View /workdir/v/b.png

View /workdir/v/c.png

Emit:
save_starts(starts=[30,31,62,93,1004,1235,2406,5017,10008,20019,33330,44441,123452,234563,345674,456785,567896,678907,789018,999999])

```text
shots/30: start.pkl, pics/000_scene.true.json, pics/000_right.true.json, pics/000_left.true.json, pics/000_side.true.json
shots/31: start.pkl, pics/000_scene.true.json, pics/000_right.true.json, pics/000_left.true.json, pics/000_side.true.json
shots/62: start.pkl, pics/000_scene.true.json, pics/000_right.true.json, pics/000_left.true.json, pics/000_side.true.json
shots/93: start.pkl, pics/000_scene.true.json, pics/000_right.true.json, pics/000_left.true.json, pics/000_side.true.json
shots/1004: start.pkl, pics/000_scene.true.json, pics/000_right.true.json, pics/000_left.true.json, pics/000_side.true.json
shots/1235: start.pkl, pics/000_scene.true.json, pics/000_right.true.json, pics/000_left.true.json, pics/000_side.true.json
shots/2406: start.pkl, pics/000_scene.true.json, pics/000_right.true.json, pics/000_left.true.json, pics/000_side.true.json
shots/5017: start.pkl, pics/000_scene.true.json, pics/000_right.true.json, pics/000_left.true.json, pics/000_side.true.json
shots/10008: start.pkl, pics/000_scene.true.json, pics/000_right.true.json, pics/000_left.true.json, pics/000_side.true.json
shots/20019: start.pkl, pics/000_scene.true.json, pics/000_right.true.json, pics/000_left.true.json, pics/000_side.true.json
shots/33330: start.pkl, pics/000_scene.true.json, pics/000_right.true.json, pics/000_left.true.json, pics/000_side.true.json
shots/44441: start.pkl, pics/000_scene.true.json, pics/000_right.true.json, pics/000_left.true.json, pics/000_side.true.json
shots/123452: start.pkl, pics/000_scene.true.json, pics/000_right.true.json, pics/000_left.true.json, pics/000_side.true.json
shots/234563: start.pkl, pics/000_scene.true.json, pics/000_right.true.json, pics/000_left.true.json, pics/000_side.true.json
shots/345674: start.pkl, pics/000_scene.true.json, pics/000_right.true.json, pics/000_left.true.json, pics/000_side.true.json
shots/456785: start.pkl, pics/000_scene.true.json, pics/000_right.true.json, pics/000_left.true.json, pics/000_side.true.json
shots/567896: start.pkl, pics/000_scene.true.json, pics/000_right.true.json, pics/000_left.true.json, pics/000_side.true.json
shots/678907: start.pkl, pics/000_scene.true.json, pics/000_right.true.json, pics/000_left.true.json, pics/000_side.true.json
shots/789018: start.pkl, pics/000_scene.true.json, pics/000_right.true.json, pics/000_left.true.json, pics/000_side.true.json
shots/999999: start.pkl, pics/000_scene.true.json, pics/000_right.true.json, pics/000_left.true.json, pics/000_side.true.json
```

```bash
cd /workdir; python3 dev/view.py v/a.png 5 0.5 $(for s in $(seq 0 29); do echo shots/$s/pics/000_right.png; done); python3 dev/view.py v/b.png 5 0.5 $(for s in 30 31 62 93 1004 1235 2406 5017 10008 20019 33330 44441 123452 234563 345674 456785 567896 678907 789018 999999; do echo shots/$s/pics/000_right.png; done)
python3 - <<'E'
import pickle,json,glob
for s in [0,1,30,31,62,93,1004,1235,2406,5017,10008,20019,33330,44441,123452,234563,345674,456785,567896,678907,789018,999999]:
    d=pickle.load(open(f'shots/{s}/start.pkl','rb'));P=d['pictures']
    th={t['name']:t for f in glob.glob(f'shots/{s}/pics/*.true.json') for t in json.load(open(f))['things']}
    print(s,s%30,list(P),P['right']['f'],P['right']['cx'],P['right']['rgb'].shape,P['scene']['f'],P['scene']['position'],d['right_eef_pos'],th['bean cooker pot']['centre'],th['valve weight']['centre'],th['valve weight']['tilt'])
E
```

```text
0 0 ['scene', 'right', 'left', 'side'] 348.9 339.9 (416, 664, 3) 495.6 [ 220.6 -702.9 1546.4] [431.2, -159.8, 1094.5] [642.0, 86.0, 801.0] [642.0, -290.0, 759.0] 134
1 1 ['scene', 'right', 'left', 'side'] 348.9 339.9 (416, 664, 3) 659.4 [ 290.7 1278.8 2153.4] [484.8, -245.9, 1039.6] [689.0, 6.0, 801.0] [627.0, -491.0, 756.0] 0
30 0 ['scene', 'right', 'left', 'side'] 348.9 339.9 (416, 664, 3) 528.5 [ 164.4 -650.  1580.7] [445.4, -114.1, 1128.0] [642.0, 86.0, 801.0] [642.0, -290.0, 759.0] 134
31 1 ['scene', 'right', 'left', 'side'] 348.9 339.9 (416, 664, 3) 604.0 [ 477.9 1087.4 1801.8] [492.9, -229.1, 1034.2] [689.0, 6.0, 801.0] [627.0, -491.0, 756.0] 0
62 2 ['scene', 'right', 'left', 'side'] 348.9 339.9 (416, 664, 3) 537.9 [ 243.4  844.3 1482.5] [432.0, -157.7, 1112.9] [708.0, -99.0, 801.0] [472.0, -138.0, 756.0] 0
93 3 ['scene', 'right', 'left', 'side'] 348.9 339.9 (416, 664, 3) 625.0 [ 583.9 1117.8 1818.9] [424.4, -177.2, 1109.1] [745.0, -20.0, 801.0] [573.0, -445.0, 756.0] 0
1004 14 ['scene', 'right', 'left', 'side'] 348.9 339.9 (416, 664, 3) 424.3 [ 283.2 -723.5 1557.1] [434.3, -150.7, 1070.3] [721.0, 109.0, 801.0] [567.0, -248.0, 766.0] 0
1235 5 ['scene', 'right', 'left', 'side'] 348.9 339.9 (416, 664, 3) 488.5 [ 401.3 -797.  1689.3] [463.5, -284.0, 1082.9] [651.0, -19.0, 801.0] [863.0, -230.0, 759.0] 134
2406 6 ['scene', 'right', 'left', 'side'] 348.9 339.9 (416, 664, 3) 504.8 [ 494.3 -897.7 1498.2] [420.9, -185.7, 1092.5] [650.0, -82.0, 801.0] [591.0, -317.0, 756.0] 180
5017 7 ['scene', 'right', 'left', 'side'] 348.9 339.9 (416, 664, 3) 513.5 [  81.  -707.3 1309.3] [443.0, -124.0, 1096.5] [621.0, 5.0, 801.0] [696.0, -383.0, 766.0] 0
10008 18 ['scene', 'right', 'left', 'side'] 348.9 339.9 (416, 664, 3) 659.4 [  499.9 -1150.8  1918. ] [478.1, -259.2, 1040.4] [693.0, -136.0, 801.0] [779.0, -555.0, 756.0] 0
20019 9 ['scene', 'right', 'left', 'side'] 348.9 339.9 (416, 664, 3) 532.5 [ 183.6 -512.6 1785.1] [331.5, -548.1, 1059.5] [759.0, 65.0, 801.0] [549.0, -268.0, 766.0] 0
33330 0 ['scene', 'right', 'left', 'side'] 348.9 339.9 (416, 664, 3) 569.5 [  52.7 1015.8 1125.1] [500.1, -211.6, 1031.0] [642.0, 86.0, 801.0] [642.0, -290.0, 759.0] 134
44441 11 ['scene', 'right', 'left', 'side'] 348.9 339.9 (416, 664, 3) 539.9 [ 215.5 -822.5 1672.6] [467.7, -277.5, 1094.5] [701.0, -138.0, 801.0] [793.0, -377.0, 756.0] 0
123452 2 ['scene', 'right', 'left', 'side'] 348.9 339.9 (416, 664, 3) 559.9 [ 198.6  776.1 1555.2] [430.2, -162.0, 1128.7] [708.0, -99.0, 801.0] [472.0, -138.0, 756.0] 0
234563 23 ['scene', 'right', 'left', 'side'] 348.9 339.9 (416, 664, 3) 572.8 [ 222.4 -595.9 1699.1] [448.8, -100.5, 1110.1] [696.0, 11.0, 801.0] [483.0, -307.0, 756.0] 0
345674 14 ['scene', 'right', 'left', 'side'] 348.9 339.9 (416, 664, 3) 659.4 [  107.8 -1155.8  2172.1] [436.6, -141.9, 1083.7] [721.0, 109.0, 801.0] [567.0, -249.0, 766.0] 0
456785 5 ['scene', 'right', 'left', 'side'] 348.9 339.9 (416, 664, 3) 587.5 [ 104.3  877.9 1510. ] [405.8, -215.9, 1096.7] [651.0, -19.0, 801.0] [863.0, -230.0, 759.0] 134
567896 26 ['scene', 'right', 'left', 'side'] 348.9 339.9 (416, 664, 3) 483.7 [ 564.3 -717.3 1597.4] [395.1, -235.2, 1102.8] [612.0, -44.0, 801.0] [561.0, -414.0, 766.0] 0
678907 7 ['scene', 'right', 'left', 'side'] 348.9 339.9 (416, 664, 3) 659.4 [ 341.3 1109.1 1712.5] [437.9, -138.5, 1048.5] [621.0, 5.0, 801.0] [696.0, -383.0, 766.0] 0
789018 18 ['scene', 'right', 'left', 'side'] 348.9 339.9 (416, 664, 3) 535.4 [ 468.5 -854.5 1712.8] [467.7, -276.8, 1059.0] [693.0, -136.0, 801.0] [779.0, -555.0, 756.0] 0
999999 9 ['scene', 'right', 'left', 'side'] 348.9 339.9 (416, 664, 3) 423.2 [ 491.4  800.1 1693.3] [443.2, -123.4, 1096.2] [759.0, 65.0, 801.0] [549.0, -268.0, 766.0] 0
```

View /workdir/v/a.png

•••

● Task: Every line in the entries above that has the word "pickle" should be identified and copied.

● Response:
import pickle,json,glob
    d=pickle.load(open(f'shots/{s}/start.pkl','rb'));P=d['pictures']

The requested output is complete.